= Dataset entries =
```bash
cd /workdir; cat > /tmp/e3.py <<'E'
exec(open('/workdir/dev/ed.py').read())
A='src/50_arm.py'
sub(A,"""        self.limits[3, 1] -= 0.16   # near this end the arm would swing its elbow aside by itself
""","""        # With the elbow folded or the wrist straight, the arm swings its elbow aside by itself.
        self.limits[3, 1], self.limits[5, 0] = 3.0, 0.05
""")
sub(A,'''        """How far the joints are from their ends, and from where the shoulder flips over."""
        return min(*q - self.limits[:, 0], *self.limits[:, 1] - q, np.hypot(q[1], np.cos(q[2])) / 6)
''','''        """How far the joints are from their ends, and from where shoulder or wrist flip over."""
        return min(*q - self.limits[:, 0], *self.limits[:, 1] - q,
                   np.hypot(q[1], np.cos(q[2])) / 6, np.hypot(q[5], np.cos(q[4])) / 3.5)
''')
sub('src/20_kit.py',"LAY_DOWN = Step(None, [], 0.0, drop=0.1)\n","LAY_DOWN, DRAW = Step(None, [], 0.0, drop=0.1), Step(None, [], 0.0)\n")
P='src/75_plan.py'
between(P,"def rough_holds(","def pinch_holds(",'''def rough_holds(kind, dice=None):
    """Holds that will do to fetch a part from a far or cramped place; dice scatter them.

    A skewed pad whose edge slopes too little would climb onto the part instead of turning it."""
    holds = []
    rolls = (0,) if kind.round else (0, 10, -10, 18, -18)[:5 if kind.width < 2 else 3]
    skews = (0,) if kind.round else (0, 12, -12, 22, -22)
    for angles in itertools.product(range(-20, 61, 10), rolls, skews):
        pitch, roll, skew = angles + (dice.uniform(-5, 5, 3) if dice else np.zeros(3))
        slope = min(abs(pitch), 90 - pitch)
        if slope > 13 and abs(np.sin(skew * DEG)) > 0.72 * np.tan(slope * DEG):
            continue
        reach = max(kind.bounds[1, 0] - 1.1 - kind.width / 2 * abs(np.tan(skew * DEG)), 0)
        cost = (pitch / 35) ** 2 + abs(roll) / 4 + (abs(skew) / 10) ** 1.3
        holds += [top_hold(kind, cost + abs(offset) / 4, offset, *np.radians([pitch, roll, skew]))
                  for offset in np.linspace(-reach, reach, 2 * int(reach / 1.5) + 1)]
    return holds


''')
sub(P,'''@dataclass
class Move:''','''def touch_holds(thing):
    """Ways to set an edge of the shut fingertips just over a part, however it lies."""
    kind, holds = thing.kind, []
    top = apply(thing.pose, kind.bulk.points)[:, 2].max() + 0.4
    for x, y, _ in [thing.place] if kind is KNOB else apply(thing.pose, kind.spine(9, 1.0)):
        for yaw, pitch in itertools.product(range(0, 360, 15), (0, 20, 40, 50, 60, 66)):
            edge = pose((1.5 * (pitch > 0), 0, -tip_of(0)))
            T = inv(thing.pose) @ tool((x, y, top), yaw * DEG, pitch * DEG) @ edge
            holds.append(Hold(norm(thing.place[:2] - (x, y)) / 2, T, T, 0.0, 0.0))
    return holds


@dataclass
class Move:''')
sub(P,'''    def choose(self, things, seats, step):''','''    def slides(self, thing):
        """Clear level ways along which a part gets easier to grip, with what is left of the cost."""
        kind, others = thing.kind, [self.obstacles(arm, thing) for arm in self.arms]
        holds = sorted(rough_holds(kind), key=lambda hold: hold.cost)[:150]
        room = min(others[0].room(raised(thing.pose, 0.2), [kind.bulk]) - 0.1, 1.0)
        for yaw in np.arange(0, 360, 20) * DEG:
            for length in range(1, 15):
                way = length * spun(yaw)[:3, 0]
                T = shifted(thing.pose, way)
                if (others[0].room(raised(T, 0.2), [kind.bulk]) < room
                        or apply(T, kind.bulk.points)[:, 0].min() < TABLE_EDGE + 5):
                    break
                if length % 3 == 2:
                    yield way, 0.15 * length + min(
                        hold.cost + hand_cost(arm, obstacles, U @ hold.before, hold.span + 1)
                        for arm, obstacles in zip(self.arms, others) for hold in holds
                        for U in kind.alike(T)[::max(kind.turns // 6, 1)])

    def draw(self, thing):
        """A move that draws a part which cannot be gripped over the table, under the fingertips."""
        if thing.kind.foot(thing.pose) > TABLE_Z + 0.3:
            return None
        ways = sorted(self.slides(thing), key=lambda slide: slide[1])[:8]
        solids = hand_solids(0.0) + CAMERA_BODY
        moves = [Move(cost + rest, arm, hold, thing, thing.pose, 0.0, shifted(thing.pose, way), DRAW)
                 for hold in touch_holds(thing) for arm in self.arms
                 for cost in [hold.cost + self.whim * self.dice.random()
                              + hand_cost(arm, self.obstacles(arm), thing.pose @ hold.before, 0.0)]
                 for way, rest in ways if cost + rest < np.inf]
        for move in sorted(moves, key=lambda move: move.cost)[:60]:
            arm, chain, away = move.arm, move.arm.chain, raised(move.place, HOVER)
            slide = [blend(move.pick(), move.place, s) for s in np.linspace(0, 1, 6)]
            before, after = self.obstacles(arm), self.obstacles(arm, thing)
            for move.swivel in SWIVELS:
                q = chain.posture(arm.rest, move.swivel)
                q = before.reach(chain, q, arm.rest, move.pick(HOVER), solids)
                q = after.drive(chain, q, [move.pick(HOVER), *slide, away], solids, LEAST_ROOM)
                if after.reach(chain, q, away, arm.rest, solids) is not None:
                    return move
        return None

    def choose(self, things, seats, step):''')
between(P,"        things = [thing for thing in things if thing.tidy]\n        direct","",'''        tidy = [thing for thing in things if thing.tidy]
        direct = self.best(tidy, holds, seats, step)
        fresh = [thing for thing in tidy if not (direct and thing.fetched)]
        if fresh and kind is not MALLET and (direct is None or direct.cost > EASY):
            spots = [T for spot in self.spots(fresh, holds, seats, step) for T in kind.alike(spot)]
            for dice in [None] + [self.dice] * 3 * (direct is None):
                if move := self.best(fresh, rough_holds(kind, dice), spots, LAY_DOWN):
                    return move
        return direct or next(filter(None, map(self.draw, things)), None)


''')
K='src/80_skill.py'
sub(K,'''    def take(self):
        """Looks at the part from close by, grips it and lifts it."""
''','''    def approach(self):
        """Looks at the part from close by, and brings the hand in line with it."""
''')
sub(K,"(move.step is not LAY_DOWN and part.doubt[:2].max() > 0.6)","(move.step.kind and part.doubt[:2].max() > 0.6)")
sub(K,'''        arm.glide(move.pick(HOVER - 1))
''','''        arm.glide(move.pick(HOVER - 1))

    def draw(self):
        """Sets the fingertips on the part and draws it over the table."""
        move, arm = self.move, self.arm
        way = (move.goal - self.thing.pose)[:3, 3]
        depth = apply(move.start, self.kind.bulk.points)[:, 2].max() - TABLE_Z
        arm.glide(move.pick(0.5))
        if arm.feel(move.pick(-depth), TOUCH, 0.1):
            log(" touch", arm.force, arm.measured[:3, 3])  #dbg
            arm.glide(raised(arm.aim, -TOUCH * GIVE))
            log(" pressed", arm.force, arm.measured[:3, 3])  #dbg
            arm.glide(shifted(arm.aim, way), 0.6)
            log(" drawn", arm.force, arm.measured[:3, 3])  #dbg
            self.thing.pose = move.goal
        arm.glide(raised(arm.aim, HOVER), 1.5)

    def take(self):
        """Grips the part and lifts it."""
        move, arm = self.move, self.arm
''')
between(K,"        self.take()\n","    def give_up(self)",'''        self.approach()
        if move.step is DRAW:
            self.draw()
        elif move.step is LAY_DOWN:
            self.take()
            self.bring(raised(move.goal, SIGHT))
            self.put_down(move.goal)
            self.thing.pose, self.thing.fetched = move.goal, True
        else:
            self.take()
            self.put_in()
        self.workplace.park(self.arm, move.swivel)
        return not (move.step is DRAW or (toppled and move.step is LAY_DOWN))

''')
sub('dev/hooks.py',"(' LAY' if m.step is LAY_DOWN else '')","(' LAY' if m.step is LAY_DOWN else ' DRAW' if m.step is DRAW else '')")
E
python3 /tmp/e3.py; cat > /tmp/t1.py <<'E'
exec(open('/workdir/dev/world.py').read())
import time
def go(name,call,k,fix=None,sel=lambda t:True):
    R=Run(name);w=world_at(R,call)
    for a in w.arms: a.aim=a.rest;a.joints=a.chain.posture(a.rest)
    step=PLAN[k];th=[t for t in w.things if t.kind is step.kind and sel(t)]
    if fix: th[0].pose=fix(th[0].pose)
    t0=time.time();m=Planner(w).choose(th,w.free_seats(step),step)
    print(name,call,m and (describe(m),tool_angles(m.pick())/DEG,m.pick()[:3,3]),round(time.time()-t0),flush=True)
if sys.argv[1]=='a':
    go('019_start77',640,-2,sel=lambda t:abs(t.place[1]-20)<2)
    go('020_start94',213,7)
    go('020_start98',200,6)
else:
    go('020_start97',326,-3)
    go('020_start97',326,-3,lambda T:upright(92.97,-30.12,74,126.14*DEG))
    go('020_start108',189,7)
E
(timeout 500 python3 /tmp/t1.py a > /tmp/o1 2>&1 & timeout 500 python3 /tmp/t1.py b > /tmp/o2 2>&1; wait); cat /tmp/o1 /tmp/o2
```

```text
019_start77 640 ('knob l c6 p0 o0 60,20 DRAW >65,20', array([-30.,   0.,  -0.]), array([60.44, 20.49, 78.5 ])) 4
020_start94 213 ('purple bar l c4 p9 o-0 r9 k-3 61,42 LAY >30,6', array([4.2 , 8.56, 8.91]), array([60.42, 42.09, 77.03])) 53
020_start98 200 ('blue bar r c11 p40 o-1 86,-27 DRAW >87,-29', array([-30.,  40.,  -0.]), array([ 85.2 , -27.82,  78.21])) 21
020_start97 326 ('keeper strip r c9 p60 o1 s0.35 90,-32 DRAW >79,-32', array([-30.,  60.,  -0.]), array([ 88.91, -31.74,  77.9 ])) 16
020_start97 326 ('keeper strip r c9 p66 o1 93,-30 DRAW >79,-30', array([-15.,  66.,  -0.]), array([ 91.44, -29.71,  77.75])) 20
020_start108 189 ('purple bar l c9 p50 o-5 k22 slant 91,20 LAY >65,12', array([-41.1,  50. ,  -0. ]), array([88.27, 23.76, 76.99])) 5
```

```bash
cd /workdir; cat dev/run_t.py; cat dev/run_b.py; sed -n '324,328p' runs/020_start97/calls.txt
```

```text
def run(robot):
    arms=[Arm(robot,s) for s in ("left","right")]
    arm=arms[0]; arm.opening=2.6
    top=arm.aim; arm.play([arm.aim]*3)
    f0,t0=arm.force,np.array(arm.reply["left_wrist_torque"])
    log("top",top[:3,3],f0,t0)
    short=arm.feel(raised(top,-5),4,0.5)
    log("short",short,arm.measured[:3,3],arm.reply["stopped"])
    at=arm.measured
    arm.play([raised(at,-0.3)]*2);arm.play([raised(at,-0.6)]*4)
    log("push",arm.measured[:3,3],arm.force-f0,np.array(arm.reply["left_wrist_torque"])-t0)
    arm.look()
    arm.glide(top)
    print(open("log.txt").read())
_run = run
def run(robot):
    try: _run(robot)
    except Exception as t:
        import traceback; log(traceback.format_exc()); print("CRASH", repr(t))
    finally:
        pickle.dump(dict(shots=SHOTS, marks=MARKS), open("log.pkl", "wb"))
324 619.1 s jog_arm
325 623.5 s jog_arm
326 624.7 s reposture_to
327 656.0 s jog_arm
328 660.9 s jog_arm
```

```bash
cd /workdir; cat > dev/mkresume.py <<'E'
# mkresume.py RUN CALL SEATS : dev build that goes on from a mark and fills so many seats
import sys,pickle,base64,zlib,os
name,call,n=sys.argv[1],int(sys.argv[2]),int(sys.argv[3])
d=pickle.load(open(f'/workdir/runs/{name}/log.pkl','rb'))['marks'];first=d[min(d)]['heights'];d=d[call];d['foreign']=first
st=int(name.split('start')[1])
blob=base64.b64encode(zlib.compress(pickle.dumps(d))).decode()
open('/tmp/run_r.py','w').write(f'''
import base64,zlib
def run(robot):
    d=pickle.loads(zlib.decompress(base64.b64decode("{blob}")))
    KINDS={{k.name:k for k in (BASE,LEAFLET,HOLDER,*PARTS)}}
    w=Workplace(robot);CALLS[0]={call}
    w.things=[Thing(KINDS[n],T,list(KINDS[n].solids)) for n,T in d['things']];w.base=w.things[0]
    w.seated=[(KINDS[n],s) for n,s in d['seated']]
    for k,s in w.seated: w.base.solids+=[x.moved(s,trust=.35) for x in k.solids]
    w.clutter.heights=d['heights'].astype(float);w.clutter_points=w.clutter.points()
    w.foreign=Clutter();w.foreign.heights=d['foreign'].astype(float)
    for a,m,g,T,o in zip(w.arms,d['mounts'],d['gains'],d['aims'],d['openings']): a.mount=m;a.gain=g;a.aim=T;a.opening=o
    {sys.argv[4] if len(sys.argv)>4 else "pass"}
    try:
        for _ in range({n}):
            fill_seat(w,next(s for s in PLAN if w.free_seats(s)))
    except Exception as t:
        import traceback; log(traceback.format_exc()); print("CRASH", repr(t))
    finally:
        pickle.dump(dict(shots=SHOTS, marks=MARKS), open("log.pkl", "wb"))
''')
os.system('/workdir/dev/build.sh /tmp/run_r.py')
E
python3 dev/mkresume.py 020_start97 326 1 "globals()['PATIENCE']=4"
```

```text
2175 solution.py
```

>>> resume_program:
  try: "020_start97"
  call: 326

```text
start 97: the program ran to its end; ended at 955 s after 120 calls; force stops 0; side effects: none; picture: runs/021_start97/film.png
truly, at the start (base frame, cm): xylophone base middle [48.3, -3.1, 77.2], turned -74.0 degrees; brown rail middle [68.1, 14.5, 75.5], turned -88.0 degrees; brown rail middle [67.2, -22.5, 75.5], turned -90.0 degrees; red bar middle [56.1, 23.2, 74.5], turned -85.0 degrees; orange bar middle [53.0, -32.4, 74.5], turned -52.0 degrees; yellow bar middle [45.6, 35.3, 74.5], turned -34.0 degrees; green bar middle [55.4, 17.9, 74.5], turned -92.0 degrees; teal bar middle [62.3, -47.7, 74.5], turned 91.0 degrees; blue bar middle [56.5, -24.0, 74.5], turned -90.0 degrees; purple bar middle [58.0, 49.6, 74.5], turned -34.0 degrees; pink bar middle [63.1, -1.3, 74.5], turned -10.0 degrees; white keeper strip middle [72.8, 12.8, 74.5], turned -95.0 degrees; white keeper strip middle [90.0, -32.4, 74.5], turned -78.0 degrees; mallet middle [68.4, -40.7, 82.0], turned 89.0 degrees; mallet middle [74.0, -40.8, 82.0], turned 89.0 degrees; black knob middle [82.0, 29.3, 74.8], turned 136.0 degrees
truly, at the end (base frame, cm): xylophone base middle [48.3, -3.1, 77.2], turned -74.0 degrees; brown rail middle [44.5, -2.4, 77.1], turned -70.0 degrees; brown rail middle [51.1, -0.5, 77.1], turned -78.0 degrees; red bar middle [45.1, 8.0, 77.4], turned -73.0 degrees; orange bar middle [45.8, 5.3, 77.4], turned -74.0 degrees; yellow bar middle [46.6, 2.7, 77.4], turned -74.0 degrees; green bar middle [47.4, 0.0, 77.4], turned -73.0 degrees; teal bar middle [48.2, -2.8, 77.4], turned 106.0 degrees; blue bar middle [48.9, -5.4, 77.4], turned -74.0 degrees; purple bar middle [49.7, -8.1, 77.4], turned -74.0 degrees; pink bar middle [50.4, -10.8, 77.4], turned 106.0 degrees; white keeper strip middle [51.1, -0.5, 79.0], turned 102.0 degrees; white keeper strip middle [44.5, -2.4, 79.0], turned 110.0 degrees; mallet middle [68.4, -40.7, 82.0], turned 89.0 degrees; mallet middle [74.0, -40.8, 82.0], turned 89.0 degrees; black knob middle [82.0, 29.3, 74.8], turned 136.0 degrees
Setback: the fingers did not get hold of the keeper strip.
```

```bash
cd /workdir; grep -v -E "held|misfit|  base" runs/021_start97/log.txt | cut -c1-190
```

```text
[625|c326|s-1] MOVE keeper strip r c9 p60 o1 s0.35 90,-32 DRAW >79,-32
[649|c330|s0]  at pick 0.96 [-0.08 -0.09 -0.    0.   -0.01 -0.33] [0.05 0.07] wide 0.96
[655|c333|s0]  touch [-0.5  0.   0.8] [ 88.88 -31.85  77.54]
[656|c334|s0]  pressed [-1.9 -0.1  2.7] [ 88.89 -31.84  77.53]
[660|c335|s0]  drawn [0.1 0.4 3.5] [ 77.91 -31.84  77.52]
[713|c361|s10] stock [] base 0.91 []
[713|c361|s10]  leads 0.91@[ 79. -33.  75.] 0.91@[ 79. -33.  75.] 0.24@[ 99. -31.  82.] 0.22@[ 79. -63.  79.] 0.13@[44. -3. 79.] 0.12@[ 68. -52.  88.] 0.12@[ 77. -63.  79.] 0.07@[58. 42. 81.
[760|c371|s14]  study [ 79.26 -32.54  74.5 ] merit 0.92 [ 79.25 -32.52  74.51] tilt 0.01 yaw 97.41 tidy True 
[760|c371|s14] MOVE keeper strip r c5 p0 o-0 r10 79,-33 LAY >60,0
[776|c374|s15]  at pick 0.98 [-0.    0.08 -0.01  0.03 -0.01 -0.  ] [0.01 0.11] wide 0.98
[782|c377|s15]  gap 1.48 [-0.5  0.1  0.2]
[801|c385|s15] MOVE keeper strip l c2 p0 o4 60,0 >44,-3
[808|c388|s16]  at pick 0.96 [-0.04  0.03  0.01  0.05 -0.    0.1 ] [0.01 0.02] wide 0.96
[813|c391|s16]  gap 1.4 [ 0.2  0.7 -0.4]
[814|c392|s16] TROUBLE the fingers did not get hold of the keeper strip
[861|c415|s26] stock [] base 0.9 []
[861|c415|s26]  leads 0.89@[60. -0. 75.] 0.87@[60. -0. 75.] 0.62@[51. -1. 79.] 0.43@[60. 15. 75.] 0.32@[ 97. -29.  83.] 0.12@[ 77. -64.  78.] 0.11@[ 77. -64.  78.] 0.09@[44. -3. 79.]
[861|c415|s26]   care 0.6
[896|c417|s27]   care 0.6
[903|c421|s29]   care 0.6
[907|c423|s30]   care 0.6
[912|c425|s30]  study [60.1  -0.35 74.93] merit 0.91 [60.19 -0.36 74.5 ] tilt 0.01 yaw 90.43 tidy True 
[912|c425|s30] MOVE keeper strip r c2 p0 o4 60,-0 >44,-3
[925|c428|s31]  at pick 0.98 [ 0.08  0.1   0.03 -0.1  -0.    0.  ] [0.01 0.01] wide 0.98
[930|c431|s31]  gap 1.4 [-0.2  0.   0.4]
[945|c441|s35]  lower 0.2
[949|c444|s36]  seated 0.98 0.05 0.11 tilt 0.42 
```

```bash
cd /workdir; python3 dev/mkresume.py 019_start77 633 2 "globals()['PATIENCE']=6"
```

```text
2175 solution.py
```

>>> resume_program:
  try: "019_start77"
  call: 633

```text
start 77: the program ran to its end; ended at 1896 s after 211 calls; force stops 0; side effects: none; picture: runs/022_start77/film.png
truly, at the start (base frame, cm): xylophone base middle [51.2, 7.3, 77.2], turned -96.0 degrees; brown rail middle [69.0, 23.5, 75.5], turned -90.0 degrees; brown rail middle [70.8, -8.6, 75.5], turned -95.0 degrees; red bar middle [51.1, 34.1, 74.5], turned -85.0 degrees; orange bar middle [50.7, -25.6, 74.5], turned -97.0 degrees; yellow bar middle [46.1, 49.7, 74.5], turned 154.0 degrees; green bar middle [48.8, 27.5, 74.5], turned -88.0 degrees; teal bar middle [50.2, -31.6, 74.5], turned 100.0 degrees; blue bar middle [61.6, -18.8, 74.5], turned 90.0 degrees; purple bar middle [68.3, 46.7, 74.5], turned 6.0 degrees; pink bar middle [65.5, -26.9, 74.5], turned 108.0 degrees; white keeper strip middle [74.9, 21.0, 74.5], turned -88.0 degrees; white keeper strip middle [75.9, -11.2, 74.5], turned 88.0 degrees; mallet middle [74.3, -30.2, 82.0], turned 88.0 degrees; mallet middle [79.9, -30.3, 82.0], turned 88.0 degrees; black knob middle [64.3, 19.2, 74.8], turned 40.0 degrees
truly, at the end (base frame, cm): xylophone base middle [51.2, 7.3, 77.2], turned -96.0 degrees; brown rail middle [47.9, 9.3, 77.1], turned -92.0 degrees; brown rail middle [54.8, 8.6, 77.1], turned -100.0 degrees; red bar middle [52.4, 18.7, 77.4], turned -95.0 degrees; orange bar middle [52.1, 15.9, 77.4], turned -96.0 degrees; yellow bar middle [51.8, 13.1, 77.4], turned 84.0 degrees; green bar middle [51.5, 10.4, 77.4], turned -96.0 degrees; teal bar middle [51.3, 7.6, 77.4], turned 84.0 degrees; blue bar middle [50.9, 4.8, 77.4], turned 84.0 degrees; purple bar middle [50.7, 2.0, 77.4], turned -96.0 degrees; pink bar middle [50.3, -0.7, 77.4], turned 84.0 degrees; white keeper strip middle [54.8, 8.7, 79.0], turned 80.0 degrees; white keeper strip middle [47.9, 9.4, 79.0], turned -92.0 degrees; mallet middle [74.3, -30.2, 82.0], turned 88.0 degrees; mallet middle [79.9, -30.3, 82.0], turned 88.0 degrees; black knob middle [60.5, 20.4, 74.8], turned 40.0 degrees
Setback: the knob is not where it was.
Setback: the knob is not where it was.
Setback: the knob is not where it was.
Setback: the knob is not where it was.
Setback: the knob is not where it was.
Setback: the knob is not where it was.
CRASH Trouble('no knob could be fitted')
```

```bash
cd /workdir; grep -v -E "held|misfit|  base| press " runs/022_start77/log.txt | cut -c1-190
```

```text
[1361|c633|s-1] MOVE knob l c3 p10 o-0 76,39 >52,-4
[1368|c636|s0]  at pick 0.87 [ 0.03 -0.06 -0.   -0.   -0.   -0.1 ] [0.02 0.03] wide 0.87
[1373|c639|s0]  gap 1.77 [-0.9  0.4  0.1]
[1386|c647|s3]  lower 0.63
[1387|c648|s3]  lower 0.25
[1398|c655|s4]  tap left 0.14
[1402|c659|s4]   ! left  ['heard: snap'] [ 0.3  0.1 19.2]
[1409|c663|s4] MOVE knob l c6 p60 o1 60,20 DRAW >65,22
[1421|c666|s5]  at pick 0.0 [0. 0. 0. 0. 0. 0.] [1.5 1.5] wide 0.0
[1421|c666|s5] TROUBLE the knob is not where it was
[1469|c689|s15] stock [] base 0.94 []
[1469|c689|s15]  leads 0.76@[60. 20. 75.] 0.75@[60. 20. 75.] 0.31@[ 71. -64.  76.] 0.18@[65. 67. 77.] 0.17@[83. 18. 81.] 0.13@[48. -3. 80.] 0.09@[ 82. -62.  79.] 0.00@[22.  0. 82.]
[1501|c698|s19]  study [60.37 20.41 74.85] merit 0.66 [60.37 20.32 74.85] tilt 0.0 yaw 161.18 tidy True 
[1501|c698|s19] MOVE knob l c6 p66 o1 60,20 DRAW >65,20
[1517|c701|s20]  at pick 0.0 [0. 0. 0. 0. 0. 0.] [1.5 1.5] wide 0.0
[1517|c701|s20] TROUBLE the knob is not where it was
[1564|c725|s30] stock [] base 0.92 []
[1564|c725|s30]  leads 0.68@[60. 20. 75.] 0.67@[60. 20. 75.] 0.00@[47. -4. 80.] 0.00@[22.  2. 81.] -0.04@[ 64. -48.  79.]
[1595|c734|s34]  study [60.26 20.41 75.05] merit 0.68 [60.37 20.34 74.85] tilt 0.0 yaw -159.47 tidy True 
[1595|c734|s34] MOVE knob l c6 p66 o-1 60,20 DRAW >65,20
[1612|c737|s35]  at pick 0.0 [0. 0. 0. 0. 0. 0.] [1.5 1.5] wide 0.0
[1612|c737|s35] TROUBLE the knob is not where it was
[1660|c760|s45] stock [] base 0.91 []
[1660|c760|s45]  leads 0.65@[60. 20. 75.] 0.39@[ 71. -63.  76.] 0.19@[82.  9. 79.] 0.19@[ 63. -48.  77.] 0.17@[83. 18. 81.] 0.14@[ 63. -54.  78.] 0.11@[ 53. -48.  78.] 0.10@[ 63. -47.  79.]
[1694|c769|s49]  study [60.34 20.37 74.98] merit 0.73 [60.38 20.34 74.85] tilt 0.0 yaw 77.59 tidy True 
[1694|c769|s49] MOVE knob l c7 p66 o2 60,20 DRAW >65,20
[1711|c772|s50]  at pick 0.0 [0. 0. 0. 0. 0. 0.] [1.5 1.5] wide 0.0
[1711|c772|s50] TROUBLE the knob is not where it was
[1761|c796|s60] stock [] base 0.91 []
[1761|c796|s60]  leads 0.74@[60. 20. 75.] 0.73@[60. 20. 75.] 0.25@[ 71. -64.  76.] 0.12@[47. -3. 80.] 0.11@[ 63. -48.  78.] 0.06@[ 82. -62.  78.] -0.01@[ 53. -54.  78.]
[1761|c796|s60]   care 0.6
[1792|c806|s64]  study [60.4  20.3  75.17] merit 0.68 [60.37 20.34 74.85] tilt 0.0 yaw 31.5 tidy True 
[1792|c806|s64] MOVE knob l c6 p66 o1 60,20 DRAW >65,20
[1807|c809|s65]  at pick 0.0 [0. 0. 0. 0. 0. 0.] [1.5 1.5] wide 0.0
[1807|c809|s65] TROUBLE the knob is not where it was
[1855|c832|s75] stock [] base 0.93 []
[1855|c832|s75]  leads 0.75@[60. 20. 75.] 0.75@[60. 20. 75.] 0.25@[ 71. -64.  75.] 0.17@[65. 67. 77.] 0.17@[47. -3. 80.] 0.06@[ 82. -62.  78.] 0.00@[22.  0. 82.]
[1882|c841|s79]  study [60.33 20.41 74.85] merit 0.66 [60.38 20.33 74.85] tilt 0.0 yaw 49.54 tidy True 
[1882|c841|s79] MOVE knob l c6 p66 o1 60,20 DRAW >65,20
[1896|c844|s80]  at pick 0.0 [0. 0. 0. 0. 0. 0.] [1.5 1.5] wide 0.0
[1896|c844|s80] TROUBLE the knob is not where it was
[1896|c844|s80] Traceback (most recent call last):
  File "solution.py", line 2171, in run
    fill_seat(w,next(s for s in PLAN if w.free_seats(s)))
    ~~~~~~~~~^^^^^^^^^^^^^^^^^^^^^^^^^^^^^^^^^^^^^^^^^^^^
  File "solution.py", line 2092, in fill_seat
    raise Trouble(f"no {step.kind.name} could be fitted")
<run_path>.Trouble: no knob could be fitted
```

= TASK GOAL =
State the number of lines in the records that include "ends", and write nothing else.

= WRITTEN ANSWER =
2